LA VEJEZ TAMBIÉN ES TIEMPO DE CRECER

Jesús María Lecea, Sch. P. Padre General

Jesús María Lecea, Sch. P. Padre General

El dos de febrero, fiesta litúrgica de la presentación del Señor en el templo de Jerusalén, que Juan Pablo II hizo coincidir con la jornada mundial para la vida consagrada, escuchando el evangelio del día me vino la idea de dedicar una salutatio a los ancianos.
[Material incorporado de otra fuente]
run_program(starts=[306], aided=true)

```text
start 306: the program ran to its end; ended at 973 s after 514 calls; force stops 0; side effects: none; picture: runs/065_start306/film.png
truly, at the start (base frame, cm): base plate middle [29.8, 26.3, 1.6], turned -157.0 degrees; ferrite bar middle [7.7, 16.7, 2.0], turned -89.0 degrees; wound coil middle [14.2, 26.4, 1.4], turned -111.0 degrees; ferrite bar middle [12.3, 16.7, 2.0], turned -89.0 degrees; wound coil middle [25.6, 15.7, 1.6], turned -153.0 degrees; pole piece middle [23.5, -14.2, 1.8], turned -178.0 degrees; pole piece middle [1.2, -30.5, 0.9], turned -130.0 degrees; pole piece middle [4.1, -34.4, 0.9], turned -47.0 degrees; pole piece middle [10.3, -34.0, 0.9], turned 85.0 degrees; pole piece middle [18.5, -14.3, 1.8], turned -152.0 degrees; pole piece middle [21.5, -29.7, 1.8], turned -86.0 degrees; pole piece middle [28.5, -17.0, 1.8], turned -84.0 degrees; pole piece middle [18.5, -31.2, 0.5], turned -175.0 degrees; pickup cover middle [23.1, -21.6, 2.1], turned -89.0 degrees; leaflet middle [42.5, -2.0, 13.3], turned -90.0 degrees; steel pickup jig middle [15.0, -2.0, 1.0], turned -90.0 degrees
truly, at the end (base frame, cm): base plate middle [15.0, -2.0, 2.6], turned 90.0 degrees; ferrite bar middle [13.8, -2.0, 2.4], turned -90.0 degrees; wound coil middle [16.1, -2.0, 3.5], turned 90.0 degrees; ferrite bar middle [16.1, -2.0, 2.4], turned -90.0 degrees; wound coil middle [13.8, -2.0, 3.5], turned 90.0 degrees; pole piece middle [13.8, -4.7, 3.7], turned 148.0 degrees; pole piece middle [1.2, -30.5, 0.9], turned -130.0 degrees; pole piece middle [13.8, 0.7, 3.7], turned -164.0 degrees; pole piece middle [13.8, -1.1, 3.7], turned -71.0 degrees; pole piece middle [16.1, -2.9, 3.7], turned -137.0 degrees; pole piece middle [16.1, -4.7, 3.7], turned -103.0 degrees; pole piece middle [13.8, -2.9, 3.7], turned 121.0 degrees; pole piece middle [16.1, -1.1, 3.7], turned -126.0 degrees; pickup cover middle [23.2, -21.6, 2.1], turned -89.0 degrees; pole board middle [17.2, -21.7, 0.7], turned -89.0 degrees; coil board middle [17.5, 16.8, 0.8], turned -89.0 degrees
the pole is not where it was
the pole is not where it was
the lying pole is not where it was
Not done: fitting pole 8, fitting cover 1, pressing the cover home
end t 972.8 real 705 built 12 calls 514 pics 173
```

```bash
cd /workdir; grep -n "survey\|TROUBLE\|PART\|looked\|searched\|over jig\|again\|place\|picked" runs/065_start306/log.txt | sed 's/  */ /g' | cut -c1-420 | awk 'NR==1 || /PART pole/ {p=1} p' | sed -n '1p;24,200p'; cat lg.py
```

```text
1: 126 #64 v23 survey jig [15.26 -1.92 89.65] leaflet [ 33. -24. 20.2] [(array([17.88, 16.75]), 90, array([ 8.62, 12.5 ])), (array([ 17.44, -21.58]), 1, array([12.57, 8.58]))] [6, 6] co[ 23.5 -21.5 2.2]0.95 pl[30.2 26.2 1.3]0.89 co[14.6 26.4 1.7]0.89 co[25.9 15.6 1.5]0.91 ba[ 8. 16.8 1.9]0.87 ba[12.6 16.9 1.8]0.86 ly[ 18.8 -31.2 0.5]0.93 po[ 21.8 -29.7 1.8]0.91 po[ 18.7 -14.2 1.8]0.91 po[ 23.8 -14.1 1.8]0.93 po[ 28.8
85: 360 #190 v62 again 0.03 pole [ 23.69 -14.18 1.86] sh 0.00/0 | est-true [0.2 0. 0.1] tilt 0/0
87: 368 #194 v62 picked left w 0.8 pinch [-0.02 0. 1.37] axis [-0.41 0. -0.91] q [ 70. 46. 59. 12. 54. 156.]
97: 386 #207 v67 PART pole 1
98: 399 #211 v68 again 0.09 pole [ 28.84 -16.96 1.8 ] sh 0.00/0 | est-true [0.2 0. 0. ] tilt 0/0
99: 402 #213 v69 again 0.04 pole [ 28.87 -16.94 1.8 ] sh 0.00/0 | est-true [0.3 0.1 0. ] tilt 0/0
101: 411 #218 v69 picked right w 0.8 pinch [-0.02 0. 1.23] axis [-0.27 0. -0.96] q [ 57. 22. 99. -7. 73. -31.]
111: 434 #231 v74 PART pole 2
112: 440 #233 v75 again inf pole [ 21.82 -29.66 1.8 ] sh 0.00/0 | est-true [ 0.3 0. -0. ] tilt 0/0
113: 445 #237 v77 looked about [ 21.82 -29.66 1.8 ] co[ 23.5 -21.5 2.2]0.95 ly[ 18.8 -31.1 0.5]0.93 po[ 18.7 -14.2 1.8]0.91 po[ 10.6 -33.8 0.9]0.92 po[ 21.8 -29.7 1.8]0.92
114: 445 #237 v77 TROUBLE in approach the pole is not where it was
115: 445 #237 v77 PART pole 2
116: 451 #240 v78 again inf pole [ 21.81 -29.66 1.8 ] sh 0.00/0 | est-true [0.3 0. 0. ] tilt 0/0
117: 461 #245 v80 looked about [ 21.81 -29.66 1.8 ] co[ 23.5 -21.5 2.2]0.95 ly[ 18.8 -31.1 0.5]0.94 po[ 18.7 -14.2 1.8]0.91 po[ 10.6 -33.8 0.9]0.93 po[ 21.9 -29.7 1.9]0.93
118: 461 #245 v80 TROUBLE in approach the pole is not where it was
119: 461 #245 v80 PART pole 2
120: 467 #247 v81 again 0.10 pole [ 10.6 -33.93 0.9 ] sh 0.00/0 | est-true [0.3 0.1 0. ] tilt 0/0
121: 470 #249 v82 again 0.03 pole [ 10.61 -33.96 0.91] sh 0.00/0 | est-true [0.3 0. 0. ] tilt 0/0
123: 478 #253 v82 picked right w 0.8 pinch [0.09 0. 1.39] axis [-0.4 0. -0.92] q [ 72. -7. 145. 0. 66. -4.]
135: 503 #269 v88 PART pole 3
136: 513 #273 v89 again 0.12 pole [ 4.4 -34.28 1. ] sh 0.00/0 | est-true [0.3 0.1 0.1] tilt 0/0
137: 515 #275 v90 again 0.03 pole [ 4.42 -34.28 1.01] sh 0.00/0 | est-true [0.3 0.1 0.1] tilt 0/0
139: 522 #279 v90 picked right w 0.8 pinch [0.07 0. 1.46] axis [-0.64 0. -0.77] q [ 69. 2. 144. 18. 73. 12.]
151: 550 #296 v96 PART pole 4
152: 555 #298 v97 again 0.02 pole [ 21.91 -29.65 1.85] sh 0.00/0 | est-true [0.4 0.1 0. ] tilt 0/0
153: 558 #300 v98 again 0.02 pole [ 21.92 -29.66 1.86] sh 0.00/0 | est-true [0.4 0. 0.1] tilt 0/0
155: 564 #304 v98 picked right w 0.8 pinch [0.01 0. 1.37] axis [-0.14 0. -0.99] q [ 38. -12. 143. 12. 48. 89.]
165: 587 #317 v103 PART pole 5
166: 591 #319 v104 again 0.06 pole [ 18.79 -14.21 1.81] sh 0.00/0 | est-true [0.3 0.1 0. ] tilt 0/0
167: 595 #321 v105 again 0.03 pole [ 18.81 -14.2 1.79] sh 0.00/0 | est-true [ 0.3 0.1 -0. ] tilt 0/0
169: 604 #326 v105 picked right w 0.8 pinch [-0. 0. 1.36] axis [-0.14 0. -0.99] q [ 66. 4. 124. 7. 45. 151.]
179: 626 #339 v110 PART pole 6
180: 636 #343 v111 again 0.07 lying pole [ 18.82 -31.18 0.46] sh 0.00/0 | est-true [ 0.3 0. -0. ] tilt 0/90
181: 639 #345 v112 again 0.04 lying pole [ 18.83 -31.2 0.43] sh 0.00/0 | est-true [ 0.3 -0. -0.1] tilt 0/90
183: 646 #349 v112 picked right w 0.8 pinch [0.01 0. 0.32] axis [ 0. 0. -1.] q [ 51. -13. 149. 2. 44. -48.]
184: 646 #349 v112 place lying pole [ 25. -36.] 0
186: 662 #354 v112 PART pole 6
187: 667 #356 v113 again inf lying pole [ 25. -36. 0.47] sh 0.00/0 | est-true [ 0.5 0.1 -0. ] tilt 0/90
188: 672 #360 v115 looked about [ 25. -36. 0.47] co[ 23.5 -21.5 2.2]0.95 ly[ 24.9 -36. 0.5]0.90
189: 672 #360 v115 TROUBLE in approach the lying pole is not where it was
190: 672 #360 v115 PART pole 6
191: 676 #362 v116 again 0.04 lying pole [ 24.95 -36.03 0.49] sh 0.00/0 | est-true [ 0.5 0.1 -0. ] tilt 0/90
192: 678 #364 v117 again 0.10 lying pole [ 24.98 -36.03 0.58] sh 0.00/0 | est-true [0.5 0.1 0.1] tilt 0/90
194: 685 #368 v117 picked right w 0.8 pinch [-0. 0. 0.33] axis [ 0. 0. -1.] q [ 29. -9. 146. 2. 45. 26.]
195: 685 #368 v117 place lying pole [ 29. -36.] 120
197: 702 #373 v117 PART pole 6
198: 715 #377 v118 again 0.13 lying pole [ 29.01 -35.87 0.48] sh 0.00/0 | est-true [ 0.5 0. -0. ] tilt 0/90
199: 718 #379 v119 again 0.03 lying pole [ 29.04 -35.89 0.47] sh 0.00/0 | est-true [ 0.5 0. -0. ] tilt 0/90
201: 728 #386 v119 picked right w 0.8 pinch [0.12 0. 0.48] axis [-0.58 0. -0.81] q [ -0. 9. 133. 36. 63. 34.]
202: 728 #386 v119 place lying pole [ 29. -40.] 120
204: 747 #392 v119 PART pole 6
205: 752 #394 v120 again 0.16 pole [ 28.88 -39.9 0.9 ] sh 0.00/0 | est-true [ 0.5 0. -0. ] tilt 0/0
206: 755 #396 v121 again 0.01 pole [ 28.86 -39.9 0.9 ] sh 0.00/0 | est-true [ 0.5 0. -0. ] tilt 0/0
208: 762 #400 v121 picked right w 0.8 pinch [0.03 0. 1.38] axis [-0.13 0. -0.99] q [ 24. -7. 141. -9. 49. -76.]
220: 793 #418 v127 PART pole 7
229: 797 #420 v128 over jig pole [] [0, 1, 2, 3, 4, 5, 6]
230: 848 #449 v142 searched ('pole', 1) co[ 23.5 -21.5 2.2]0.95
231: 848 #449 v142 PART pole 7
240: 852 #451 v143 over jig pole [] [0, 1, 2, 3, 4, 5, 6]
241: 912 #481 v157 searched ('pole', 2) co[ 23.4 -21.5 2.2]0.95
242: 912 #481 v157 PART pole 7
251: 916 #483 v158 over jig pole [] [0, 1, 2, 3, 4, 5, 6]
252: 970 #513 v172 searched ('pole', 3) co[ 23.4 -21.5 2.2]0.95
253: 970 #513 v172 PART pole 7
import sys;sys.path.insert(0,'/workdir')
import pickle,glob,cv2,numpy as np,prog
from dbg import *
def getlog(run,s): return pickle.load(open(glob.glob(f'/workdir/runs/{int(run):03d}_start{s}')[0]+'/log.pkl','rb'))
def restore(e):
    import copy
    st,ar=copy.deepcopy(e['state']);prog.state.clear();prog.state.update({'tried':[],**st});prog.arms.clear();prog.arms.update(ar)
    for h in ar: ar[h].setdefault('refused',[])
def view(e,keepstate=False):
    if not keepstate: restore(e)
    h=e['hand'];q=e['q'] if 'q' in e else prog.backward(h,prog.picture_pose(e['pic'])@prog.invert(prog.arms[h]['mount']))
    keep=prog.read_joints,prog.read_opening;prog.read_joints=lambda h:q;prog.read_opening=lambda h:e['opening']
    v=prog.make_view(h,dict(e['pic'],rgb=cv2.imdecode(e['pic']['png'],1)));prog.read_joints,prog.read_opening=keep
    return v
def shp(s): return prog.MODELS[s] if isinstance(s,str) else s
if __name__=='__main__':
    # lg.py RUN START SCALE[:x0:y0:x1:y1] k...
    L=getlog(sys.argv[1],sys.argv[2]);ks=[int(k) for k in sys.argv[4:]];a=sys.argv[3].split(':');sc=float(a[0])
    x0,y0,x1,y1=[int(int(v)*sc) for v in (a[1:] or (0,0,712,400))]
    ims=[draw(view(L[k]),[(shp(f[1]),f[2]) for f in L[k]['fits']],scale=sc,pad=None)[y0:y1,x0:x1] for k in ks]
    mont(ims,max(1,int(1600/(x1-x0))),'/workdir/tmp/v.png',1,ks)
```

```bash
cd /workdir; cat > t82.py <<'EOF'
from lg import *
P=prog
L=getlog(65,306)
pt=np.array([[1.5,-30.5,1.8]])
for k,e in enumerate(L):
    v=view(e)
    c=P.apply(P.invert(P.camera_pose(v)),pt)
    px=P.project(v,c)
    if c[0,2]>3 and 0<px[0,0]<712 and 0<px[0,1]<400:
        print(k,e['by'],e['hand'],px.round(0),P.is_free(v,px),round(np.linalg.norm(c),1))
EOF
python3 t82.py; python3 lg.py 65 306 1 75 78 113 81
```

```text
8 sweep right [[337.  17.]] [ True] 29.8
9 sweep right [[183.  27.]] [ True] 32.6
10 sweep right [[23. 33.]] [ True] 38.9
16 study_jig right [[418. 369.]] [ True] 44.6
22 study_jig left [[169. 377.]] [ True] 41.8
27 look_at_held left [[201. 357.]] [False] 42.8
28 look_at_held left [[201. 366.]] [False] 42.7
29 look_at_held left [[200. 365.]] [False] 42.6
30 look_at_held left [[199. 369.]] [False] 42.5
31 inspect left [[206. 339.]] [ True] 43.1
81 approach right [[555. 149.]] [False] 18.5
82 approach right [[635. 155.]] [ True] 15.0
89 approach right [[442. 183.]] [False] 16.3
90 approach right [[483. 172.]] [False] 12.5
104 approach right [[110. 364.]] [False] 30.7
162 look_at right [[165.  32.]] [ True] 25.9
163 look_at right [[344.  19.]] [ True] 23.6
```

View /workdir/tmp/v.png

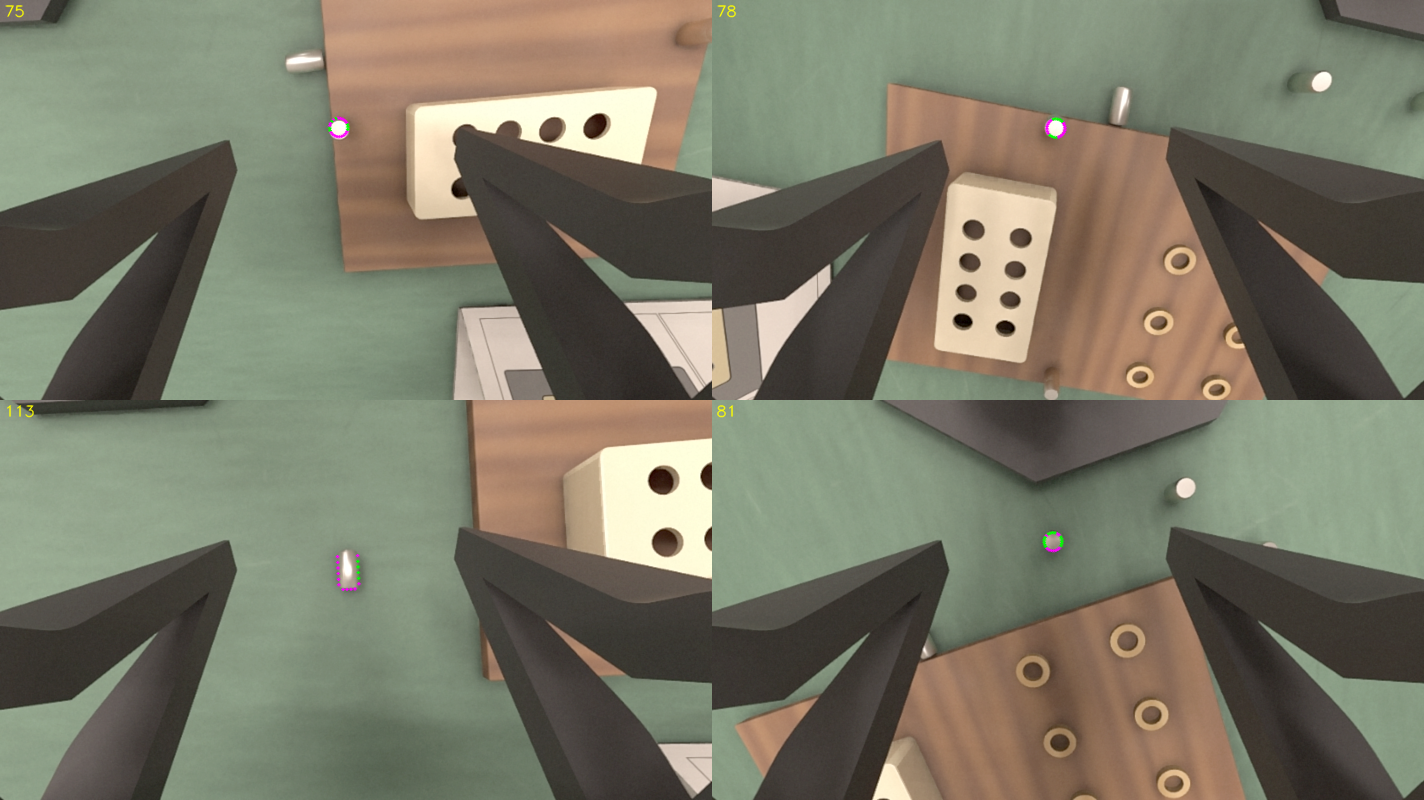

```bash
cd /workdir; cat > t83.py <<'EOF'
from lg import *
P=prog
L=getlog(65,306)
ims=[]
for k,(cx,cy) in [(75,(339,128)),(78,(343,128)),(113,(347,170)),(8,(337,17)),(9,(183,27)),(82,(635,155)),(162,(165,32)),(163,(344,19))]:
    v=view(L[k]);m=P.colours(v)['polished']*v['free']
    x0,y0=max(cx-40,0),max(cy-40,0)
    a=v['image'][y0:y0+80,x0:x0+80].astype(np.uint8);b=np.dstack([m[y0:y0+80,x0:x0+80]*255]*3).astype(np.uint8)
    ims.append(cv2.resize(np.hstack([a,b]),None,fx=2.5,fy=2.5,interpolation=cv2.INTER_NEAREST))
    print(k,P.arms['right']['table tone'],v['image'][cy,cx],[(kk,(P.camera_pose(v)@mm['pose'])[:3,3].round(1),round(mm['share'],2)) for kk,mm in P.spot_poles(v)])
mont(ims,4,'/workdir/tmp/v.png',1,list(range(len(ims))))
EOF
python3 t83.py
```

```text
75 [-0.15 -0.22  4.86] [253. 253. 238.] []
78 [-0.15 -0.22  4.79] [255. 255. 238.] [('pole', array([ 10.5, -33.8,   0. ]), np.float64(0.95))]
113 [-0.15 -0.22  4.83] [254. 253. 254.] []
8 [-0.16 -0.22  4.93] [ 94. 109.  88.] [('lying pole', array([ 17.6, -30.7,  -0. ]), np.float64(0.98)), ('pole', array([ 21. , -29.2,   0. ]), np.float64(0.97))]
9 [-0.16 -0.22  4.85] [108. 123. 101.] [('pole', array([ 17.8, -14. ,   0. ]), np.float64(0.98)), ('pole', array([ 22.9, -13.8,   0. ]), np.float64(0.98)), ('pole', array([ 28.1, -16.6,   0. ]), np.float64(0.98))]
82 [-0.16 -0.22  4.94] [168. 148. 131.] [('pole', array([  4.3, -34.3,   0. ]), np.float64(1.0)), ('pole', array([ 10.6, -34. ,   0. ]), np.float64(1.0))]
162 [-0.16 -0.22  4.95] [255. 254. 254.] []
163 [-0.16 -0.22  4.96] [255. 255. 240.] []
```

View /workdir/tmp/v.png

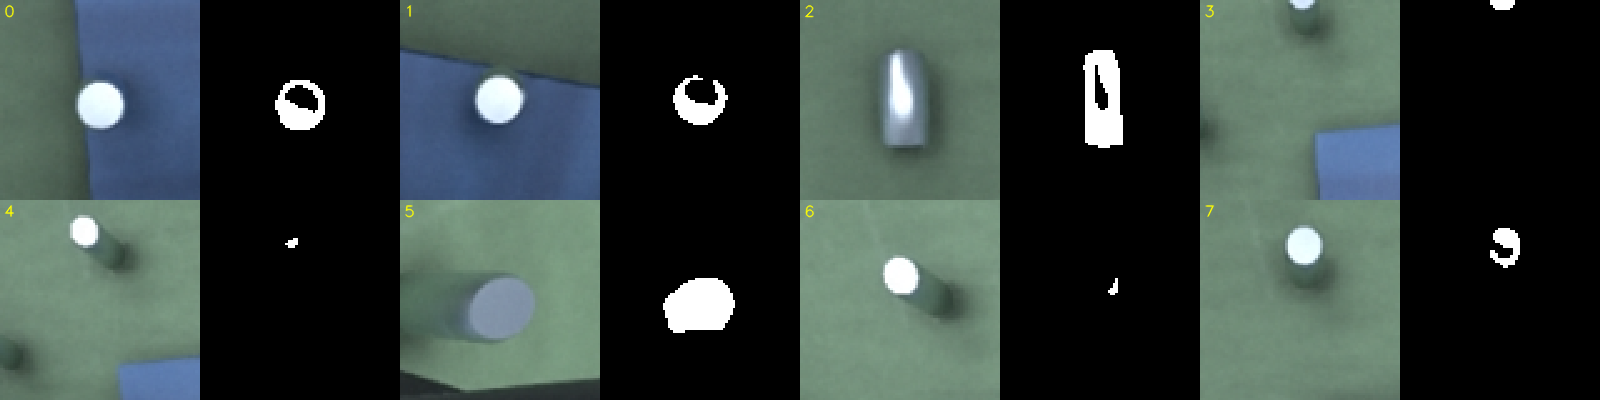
El evangelio, efectivamente, habla de dos de ellos y los presenta como personas de Dios y preeminentes en sabiduría de la que poder aprender. Uno se llamaba Simeón, “hombre honrado y piadoso, que aguardaba el consuelo de Israel; el Espíritu Santo estaba con él y le había avisado que no moriría sin ver al Mesías del Señor” (Lc 2, 25-26).  La otra se llamaba Ana, “mujer muy anciana… , casada siete años y viuda hasta los ochenta y cuatro, que no se apartaba del templo ni de día ni de noche, sirviendo a Dios con ayunos y oraciones” (Lc 2, 36-38). Era reconocida como profetisa.
Las estadísticas hablan de una vida religiosa, sobre todo en los países occidentales, con una media de edad muy alta. Somos una inmensa mayoría que hemos superado los 65 años. El fenómeno no tendría nada de particular si no coincidiera con una fuerte bajada en las nuevas incorporaciones a la vida religiosa. El número de jóvenes religiosos es escaso. La crisis de las vocaciones ha creado la dificultad, no la longevidad de los religiosos, que puede ser más bien un don de Dios.
Hace unos años leí un artículo de periódico, escrito por un anciano de 97 años, que se presentaba así: “el que como yo, ha recibido la merced (entre otras tantas y tantas) de haber cumplido los noventa y siete años y está en la posibilidad de escribir algunas cosas sobre la vejez, tiene autoridad para exponerlas y hasta la obligación de hacerlo por si otros aprovechan”. Anoté algunas cosas de su artículo. Una: “Saber envejecer es la obra maestra de la sabiduría y una de las partes más difíciles del gran arte de vivir”. Después
pasaba a recoger algunas citas sueltas sobre la vejez, con visión favorable algunas y pesimista otras. Comenzaba por las bíblicas.
Las únicas que transcribo entre las optimistas son estas:

a) “En los ancianos está el saber y en la longevidad la sensatez” (Job 12, 12);

b) “Si no cosechas en la juventud ¿cómo lo hallarás en la vejez? ¡Cuán bien sienta a los cabellos blancos el juicio y a los ancianos el consejo”;

c) “¡Qué bien dice la sabiduría a los ancianos y la inteligencia y el corazón a los nobles!”; d) “La corona de los ancianos es su rica experiencia y el temor del Señor su gloria!” (las últimas citas son del Eclo, 25, 3-6)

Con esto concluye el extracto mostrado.